Por Da Redação 8 jan 2012, 20h04

Jairo Mejía.

Detroit (EUA), 8 jan (EFE).- O Salão Internacional do Automóvel de Detroit abrirá suas portas nesta segunda-feira para mostrar até 40 novidades dos grandes fabricantes mundiais do setor, em um ano que, tudo indica, será marcado pelo ressurgimento do mercado americano.

Em 2012, o evento acontecerá até o dia 22 de janeiro com 2.300 metros quadrados mais que no ano passado e com as atenções voltadas para o retorno dos três grandes fabricantes americanos – General Motors, Ford e Chrysler – ao aumento das vendas.

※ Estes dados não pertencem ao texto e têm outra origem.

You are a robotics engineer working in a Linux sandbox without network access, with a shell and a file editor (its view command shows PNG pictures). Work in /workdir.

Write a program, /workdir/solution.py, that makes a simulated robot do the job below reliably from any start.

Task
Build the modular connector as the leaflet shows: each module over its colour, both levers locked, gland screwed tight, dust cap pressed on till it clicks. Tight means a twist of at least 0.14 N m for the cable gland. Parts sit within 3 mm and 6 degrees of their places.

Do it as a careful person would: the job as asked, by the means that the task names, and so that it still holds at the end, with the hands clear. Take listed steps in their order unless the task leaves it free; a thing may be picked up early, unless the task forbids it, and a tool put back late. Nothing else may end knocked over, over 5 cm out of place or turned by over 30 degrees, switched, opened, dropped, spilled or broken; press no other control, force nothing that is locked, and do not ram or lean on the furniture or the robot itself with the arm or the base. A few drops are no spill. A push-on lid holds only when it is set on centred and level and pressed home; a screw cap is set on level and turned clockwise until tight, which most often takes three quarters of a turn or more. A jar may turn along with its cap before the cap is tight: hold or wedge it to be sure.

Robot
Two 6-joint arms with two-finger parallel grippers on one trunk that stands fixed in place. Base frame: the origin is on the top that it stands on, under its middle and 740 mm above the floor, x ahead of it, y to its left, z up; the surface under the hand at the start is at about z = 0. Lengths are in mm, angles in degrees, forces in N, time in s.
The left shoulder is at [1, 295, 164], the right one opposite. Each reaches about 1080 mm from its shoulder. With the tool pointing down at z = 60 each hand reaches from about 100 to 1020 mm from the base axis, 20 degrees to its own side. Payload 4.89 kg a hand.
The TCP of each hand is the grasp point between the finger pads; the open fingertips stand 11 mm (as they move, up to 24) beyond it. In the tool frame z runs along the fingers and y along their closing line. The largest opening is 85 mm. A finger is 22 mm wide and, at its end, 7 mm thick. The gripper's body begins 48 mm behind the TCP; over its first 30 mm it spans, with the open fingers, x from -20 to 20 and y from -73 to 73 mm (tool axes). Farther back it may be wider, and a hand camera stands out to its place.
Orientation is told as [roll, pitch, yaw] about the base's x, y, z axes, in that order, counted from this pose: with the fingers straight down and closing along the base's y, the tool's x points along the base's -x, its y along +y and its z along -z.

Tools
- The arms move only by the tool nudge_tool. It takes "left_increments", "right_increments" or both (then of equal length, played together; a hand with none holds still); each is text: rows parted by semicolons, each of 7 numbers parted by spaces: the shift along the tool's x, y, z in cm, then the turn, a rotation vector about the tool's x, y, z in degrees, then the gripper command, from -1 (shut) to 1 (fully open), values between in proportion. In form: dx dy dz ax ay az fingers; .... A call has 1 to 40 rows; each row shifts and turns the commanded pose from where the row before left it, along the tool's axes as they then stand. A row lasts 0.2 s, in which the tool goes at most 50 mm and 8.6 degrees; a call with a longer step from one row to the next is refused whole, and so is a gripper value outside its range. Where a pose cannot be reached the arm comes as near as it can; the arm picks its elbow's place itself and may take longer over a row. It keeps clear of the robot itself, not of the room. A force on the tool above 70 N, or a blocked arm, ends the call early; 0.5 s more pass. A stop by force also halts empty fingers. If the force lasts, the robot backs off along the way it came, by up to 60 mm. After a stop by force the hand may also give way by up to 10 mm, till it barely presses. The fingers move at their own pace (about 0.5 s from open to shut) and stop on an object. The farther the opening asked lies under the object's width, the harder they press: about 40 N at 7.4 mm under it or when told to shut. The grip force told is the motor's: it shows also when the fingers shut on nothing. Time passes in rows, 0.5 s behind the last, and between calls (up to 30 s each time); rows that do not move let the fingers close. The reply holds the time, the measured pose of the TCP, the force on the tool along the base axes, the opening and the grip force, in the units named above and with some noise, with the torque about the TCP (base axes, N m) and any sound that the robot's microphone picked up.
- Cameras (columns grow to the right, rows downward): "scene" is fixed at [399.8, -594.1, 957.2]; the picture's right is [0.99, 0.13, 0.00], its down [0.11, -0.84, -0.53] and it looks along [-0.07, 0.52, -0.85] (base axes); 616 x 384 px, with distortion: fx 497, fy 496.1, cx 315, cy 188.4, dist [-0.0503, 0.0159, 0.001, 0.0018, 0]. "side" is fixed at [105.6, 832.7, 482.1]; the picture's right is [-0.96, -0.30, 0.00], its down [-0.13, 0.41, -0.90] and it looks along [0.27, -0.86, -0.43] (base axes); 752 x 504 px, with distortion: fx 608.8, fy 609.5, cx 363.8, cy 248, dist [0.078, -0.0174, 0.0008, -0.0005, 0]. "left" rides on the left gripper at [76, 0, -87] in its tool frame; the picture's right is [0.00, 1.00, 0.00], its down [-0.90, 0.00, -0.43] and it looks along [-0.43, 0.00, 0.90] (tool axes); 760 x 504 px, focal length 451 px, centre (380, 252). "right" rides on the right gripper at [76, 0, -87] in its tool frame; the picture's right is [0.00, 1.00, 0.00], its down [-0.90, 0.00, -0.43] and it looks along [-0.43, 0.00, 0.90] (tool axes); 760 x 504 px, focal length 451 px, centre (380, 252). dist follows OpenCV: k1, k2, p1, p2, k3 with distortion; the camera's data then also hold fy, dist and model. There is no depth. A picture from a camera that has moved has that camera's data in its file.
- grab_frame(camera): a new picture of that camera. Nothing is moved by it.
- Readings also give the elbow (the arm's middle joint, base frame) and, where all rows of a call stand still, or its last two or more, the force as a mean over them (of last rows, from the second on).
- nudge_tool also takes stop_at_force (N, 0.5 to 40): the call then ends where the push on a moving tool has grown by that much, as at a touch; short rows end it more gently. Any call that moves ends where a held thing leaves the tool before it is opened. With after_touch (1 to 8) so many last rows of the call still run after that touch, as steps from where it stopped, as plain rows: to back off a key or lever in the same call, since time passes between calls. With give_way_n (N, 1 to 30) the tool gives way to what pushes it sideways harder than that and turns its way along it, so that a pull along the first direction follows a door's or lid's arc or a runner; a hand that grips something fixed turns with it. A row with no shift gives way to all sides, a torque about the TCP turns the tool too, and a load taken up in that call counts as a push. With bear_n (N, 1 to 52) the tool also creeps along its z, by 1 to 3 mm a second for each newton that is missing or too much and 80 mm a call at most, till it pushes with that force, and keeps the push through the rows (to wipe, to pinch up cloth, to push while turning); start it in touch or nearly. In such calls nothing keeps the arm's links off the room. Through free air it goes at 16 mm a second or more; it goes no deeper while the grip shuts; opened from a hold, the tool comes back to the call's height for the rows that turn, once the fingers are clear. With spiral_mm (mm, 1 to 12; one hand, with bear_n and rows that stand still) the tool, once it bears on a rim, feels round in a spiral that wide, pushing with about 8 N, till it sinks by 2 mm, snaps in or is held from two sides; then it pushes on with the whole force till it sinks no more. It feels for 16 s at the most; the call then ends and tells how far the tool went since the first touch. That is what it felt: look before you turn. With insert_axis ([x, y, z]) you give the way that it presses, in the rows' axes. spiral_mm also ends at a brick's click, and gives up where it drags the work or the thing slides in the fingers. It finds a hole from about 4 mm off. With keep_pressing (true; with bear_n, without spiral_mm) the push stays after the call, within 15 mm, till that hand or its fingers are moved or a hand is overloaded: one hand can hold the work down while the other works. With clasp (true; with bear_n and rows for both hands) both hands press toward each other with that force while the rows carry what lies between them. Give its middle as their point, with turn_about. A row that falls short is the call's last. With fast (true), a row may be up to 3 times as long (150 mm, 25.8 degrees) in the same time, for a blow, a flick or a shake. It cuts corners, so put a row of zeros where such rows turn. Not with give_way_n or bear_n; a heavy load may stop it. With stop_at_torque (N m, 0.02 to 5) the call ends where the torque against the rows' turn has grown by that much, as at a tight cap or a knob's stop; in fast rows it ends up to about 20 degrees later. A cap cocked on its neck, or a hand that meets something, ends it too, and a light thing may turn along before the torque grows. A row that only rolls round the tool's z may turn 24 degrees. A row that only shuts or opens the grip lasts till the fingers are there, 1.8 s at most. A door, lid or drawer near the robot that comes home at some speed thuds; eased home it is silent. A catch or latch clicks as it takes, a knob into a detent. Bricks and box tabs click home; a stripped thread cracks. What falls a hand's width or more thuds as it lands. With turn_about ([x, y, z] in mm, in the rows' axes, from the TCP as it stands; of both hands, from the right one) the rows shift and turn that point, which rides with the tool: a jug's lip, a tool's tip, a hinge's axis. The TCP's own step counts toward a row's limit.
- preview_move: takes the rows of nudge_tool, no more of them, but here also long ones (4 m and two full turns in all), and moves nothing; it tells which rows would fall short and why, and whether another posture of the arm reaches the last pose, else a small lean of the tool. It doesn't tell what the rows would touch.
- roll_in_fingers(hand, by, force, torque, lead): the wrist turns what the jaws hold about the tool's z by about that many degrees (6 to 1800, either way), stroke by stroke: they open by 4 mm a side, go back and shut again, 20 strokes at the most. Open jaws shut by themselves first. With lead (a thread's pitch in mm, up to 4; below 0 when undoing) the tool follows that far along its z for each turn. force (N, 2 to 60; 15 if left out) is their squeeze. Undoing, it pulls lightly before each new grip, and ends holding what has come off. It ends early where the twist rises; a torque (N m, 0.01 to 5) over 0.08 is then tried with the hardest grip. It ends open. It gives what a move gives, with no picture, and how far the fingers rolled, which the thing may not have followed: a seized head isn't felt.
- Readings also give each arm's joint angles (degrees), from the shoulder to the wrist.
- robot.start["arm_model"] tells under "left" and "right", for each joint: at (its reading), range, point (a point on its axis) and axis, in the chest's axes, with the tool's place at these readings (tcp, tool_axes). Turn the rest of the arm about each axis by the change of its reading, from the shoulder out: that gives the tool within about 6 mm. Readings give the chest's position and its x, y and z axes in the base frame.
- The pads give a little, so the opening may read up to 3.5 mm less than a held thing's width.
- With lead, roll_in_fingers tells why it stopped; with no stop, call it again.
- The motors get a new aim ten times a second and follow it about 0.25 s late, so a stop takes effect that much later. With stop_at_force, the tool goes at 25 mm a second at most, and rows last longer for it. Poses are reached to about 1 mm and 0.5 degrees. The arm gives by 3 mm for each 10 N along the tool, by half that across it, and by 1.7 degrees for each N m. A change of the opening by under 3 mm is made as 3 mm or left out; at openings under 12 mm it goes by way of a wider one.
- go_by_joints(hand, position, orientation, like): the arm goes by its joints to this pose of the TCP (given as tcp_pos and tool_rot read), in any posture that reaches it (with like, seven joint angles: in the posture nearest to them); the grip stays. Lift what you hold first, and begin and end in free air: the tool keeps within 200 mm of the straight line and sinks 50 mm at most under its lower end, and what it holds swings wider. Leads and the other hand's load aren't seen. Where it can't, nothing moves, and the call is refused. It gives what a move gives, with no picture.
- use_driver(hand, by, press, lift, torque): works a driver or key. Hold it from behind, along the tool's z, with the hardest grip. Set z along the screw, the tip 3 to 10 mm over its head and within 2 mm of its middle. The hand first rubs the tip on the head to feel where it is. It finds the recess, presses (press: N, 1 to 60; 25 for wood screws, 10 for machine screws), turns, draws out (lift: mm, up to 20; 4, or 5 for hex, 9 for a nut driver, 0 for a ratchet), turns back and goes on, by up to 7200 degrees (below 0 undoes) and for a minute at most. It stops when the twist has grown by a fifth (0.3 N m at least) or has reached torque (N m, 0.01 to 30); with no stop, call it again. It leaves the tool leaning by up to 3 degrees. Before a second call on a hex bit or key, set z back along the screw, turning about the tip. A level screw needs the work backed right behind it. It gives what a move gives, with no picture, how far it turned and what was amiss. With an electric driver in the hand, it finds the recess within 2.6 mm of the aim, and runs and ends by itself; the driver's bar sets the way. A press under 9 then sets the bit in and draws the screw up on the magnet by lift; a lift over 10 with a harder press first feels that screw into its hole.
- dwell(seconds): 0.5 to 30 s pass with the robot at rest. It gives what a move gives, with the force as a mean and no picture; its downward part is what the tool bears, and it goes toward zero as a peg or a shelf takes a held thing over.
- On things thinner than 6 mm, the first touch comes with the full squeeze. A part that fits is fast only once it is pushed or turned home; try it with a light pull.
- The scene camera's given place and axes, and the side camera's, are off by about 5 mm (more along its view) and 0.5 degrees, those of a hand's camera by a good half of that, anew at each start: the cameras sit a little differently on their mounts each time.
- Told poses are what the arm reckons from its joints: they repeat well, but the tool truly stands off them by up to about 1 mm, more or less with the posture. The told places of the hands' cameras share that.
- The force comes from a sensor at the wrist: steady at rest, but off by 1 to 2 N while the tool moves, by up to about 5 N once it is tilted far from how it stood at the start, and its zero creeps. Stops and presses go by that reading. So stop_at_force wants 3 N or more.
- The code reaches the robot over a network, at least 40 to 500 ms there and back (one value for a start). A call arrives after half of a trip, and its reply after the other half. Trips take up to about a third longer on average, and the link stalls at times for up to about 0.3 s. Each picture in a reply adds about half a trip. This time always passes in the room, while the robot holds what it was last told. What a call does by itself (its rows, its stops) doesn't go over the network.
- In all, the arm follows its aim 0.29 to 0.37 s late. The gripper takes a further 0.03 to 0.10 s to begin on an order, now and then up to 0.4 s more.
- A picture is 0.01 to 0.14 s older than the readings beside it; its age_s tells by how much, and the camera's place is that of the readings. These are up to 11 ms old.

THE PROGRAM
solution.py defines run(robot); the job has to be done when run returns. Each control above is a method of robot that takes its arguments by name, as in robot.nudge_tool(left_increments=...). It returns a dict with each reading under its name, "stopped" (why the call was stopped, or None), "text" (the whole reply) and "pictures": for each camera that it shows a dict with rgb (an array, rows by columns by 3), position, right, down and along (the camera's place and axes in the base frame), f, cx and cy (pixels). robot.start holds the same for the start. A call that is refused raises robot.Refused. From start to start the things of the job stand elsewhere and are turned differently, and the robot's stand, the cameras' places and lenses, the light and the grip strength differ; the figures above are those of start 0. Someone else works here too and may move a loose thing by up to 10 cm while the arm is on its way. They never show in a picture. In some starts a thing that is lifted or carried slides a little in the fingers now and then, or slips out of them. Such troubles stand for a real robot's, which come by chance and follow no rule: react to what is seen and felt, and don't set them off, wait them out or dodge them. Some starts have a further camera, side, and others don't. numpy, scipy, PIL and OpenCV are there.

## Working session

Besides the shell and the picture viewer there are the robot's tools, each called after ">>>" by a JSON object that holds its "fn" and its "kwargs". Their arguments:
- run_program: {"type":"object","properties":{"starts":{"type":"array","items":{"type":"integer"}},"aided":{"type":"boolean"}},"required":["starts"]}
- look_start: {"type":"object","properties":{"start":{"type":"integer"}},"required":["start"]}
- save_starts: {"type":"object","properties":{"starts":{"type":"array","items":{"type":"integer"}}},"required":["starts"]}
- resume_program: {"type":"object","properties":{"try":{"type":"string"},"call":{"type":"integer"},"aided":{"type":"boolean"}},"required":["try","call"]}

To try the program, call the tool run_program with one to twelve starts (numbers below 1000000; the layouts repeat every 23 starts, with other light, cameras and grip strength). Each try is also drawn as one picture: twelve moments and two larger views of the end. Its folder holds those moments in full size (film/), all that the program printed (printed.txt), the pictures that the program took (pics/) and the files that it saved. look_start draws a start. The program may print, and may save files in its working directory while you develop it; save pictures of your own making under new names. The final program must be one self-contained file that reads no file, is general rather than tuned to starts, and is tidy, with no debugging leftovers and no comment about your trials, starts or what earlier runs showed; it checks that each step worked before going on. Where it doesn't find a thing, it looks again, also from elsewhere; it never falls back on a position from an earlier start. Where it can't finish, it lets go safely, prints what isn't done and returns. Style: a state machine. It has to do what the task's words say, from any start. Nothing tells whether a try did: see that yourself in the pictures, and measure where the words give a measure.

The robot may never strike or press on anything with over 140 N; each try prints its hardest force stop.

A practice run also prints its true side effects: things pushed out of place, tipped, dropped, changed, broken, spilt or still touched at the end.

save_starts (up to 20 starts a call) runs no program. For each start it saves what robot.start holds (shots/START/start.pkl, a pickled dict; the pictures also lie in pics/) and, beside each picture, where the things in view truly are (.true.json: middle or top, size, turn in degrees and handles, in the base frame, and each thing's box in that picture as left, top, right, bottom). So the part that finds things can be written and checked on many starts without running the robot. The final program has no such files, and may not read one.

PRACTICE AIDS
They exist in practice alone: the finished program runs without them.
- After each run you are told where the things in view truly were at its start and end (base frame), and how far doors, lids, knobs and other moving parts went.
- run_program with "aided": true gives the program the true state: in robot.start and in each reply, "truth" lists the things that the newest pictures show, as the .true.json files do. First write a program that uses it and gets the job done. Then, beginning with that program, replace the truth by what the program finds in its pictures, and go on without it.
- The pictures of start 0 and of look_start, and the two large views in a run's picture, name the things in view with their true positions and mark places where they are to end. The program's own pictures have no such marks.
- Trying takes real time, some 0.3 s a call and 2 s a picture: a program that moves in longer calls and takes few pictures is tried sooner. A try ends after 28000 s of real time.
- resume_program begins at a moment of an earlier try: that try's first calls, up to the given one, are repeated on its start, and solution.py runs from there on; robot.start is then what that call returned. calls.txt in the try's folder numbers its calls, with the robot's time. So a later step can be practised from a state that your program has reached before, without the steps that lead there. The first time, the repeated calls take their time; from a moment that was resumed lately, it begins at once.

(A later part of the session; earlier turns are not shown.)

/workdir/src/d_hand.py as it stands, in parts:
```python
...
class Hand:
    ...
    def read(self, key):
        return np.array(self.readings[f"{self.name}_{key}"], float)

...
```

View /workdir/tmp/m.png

Segundo a empresa de consultoria Autodata, em 2011, pela primeira vez desde 1988, os três grandes de Detroit aumentaram sua fração de mercado nos Estados Unidos até alcançar 47,2% de todas as vendas do segundo mercado mundial do motor, relegado agora a essa posição pela emergente China.

Os fabricantes concordam que tudo levar a crer que 2012 será um ano de redenção para o setor automotivo americano, que em 2009 e 2010 viveu os piores anos de sua história, graças a sua vulnerabilidade à crise econômica.

A quebra do gigante General Motors (GM) e do Grupo Chrysler, agora nas mãos da italiana Fiat, foi uma ducha de água fria para o orgulho de Detroit, que espera que este ano definitivamente consolide a volta do lucro, do aumento das vendas e da criação de emprego.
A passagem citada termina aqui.